Once you have a matlab or excel program sorted you can very easily see how the location of the suspension points affect the link loads.

This is part of the fundamental vehicle design process. If your team is unable or unwilling to do this sort of calculation of loads then you should steer well clear of carbon wishbones and go for something much more conservative.

Out of curiosity have you looked at quality control and fatigue of the glued joints in the carbon rods? If you want any confidence in the manufactured links at all you will need to do this testing.

Kev

p.s. the thread Z mentioned is gold

Hi Kev, thanks for your response.
He also have 2 companies that will supply us with the glue and they our helping us the fabrication. We have done some testing already and indeed we can look at the quality of our glued joints, also at this company.

It's just that I'm the only person in the team doing this kind of calculation, the others are working on other stuff. I have already started with the excel and it is getting there but now I am checking all calculations again because I still get pretty high forces.

Also I don't know exactly for witch force I am aiming for, I think it should be around 6000N or something for the highest loads. This is just gut feeling.

Originally posted by Ceboe:

We are getting our carbon tubes sponsored, so they don't cost us any money. Steel tubes on the other hand, we have to buy..

Ceboe,

Be wary of this approach. The carbon may not cost you money, but it will cost you resources. The time taken to develop the carbon tubes will be enough that you could have earnt the money (and plenty more) working at McDonalds to pay for the steel. Heck, put on a decent BBQ and you will pay for the steel and a few other parts. Alternatively you could have put the effort into finding sponsorship and got even more.

It is much better to trade money for time than the other way around.

Kev

I don't think carbon tubes are that dangerous approach but as stated you want to have some fatigue testing done and a hefty safety margin everywhere and especially in the bondline (>25).
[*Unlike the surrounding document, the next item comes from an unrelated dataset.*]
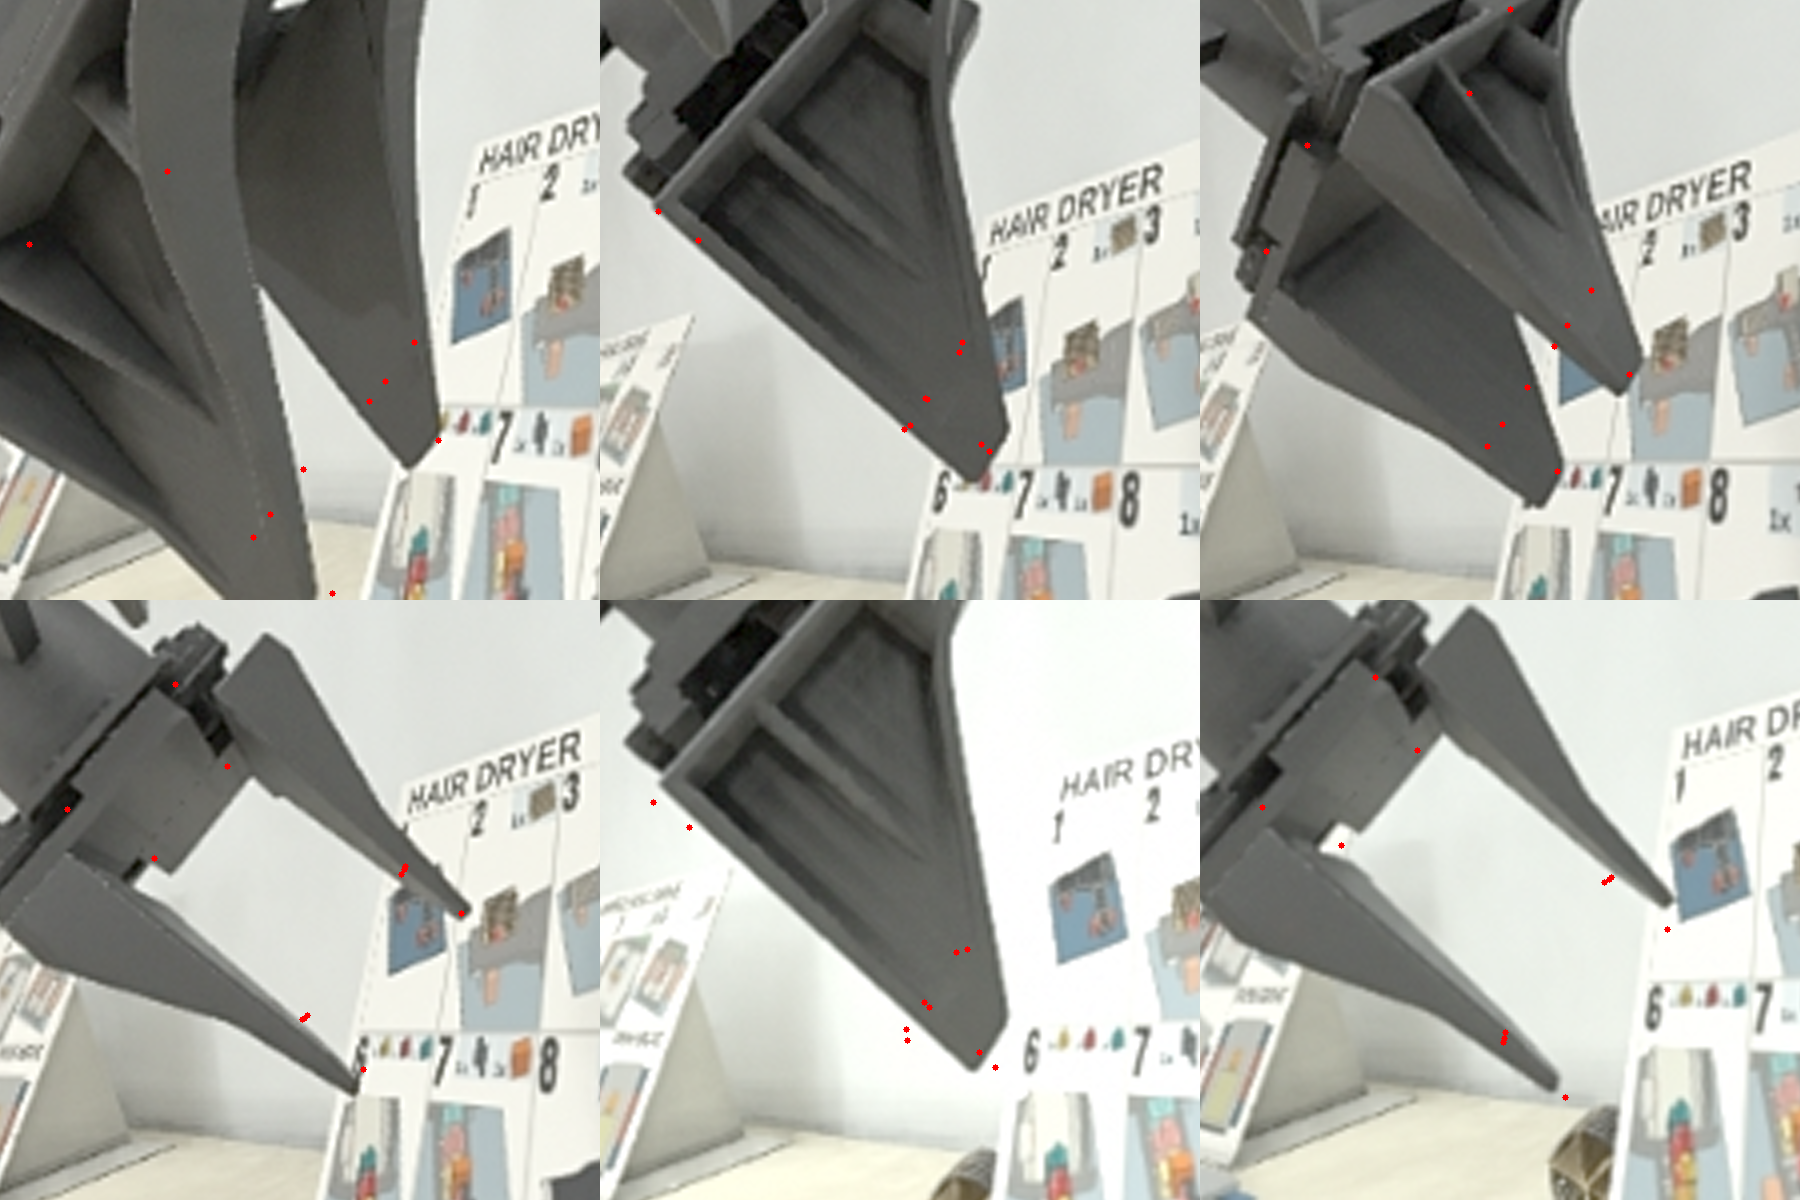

Be aware that any metal to carbon contact will corrode and this might effect the service life of the a-arms.

You might also want to study how to spread the stressess in the bondline (insert design).

Markus,

I don't think there is anything wrong with carbon tubes used in suspension when properly developed. Undersized steel tubes can be just as bad as poorly developed bonded ends. Although I would be using greater safety factors and a lot more testing on the carbon.

My last post was more about the dangers of assuming something is free just because the materials have been provided.

Kev

I see your point and you're very right on this.